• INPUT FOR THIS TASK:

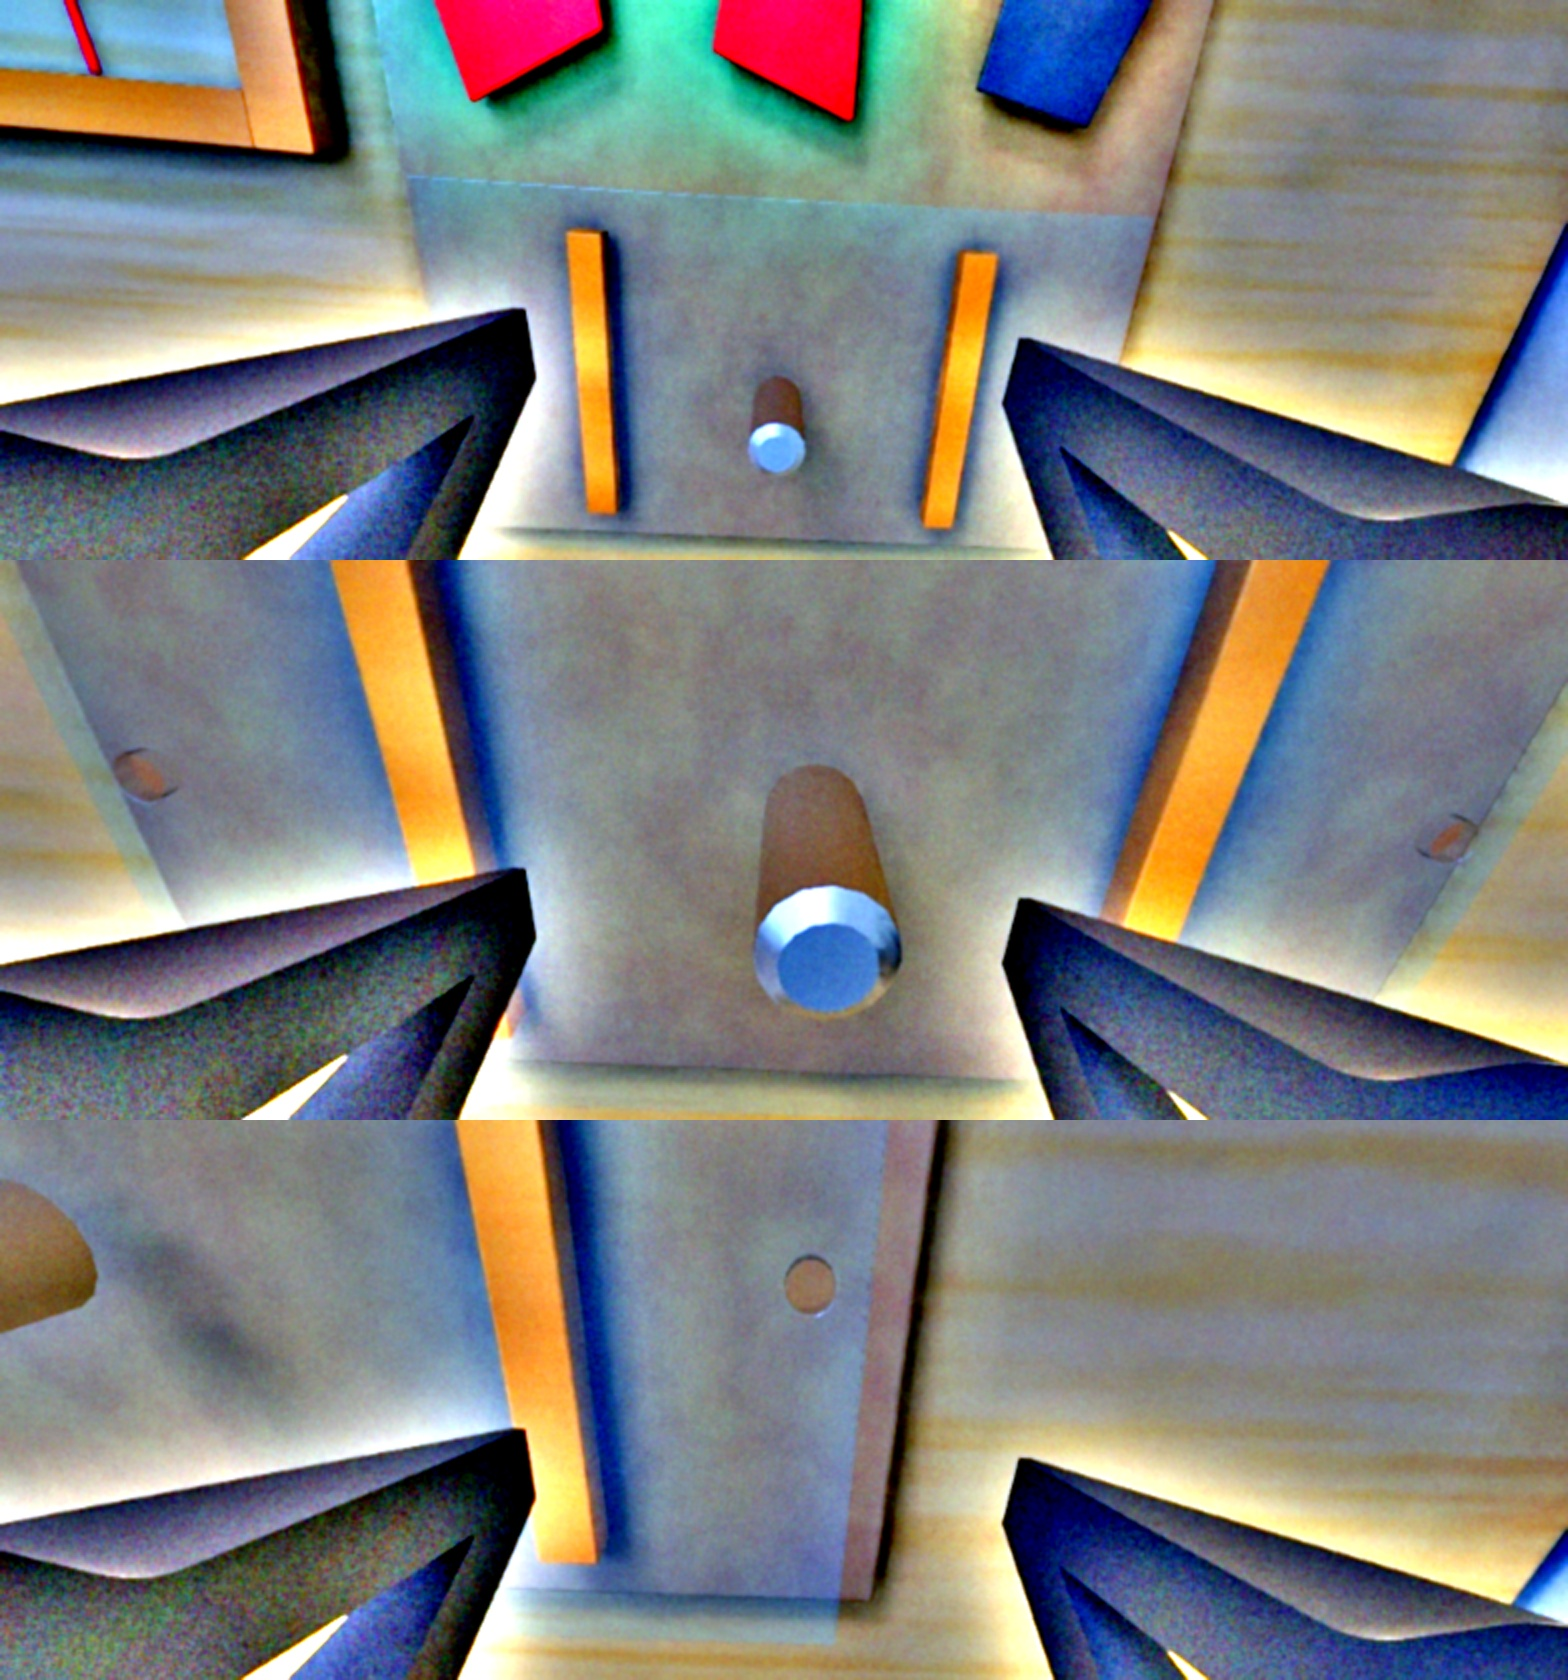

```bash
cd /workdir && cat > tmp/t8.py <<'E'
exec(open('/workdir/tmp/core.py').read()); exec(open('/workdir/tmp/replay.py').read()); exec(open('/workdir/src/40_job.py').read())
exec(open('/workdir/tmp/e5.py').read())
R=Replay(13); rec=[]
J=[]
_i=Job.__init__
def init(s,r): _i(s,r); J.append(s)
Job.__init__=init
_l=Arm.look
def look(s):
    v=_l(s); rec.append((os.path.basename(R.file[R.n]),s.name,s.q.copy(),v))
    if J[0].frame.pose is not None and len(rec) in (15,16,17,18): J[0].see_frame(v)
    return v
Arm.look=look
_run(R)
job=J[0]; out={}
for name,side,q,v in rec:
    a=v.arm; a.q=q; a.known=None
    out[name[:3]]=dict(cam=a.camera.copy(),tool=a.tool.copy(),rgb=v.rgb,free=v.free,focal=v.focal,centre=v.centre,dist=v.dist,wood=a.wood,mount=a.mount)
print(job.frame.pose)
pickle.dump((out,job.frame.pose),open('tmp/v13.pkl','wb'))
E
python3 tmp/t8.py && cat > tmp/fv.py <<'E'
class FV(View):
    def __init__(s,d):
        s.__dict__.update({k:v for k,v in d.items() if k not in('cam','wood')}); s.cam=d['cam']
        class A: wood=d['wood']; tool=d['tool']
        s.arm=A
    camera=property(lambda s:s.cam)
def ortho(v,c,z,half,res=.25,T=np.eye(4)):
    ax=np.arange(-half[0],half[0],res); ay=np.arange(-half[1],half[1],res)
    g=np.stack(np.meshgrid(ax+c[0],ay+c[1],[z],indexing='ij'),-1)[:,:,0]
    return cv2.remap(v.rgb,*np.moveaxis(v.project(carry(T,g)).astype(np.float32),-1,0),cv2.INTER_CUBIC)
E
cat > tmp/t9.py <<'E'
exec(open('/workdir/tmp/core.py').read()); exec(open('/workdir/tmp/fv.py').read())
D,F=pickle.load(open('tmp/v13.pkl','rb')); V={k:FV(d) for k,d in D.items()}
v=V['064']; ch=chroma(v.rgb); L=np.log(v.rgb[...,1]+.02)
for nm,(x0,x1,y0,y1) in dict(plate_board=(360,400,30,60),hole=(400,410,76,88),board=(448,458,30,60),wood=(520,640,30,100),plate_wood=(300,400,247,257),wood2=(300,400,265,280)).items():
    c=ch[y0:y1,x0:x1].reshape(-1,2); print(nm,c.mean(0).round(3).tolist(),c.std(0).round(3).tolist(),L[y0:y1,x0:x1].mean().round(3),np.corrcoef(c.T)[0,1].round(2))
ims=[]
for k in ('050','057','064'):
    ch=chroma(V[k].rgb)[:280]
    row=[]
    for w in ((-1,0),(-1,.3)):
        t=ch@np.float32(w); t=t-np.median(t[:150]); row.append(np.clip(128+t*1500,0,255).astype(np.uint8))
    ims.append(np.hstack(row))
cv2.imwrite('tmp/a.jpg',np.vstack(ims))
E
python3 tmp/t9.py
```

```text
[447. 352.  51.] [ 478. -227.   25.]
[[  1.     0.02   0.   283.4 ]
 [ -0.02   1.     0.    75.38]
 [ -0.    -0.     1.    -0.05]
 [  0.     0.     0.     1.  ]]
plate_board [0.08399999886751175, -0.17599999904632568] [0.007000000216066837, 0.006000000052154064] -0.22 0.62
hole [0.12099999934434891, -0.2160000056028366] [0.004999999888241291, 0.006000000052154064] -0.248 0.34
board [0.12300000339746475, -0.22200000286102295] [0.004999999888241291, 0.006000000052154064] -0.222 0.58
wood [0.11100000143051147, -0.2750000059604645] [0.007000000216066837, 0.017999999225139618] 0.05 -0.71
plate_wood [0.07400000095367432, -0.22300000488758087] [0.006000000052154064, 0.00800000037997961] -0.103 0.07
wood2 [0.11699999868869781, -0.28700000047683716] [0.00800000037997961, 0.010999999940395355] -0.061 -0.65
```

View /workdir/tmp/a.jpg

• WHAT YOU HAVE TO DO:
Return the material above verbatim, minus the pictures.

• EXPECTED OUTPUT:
```bash
cd /workdir && cat > tmp/t8.py <<'E'
exec(open('/workdir/tmp/core.py').read()); exec(open('/workdir/tmp/replay.py').read()); exec(open('/workdir/src/40_job.py').read())
exec(open('/workdir/tmp/e5.py').read())
R=Replay(13); rec=[]
J=[]
_i=Job.__init__
def init(s,r): _i(s,r); J.append(s)
Job.__init__=init
_l=Arm.look
def look(s):
    v=_l(s); rec.append((os.path.basename(R.file[R.n]),s.name,s.q.copy(),v))
    if J[0].frame.pose is not None and len(rec) in (15,16,17,18): J[0].see_frame(v)
    return v
Arm.look=look
_run(R)
job=J[0]; out={}
for name,side,q,v in rec:
    a=v.arm; a.q=q; a.known=None
    out[name[:3]]=dict(cam=a.camera.copy(),tool=a.tool.copy(),rgb=v.rgb,free=v.free,focal=v.focal,centre=v.centre,dist=v.dist,wood=a.wood,mount=a.mount)
print(job.frame.pose)
pickle.dump((out,job.frame.pose),open('tmp/v13.pkl','wb'))
E
python3 tmp/t8.py && cat > tmp/fv.py <<'E'
class FV(View):
    def __init__(s,d):
        s.__dict__.update({k:v for k,v in d.items() if k not in('cam','wood')}); s.cam=d['cam']
        class A: wood=d['wood']; tool=d['tool']
        s.arm=A
    camera=property(lambda s:s.cam)
def ortho(v,c,z,half,res=.25,T=np.eye(4)):
    ax=np.arange(-half[0],half[0],res); ay=np.arange(-half[1],half[1],res)
    g=np.stack(np.meshgrid(ax+c[0],ay+c[1],[z],indexing='ij'),-1)[:,:,0]
    return cv2.remap(v.rgb,*np.moveaxis(v.project(carry(T,g)).astype(np.float32),-1,0),cv2.INTER_CUBIC)
E
cat > tmp/t9.py <<'E'
exec(open('/workdir/tmp/core.py').read()); exec(open('/workdir/tmp/fv.py').read())
D,F=pickle.load(open('tmp/v13.pkl','rb')); V={k:FV(d) for k,d in D.items()}
v=V['064']; ch=chroma(v.rgb); L=np.log(v.rgb[...,1]+.02)
for nm,(x0,x1,y0,y1) in dict(plate_board=(360,400,30,60),hole=(400,410,76,88),board=(448,458,30,60),wood=(520,640,30,100),plate_wood=(300,400,247,257),wood2=(300,400,265,280)).items():
    c=ch[y0:y1,x0:x1].reshape(-1,2); print(nm,c.mean(0).round(3).tolist(),c.std(0).round(3).tolist(),L[y0:y1,x0:x1].mean().round(3),np.corrcoef(c.T)[0,1].round(2))
ims=[]
for k in ('050','057','064'):
    ch=chroma(V[k].rgb)[:280]
    row=[]
    for w in ((-1,0),(-1,.3)):
        t=ch@np.float32(w); t=t-np.median(t[:150]); row.append(np.clip(128+t*1500,0,255).astype(np.uint8))
    ims.append(np.hstack(row))
cv2.imwrite('tmp/a.jpg',np.vstack(ims))
E
python3 tmp/t9.py
```

```text
[447. 352.  51.] [ 478. -227.   25.]
[[  1.     0.02   0.   283.4 ]
 [ -0.02   1.     0.    75.38]
 [ -0.    -0.     1.    -0.05]
 [  0.     0.     0.     1.  ]]
plate_board [0.08399999886751175, -0.17599999904632568] [0.007000000216066837, 0.006000000052154064] -0.22 0.62
hole [0.12099999934434891, -0.2160000056028366] [0.004999999888241291, 0.006000000052154064] -0.248 0.34
board [0.12300000339746475, -0.22200000286102295] [0.004999999888241291, 0.006000000052154064] -0.222 0.58
wood [0.11100000143051147, -0.2750000059604645] [0.007000000216066837, 0.017999999225139618] 0.05 -0.71
plate_wood [0.07400000095367432, -0.22300000488758087] [0.006000000052154064, 0.00800000037997961] -0.103 0.07
wood2 [0.11699999868869781, -0.28700000047683716] [0.00800000037997961, 0.010999999940395355] -0.061 -0.65
```

View /workdir/tmp/a.jpg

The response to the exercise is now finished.